Uma "indignidade absoluta". Essa foi a reação do
presidente Michel Temer sobre a possibilidade de uma de suas conversas com o
ex-titular da Cultura Marcelo Calero ter sido gravada pelo próprio ex-ministro.
"Com toda franqueza, gravar clandestinamente é desarrazoável. Um ministro
gravar o presidente da República é gravíssimo, quase indigno", emendou.

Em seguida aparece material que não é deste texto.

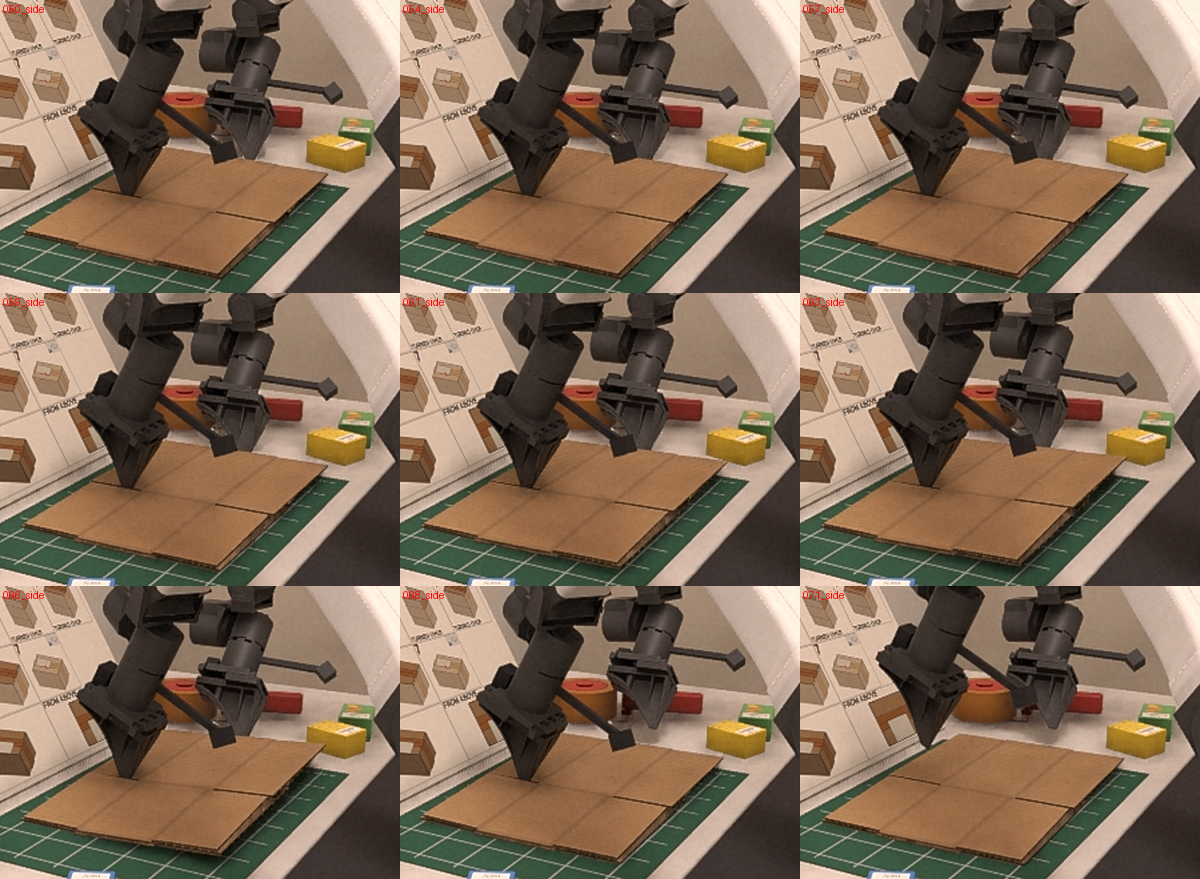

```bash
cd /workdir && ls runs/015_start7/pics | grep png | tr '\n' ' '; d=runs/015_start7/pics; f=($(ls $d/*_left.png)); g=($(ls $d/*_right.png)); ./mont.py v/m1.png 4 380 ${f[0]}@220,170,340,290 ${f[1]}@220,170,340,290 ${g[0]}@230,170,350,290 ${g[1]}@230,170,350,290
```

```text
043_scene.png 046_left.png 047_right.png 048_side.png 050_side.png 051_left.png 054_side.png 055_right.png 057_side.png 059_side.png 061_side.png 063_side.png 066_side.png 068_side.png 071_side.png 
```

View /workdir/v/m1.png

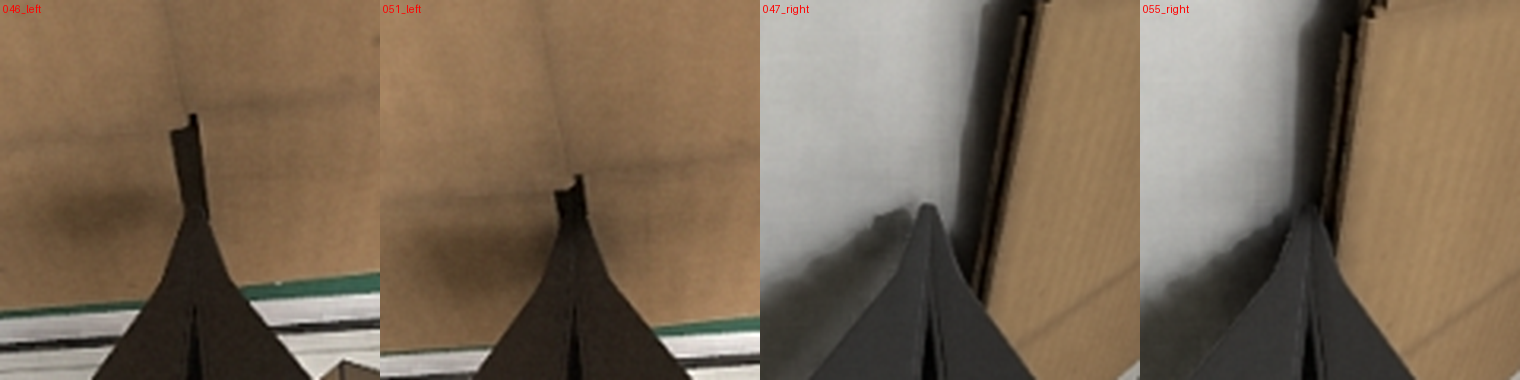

E disse
que jamais teria a coragem de gravar uma conversa com alguém.
Meses depois, dessa vez a suposição virou fato concreto e o
presidente Michel Temer foi gravado no Palácio Jaburu pelo empresário Joesley
Batista, do Grupo JBS. Mas afinal, essas gravações têm validade como prova? Não
é crime gravar um Presidente da República?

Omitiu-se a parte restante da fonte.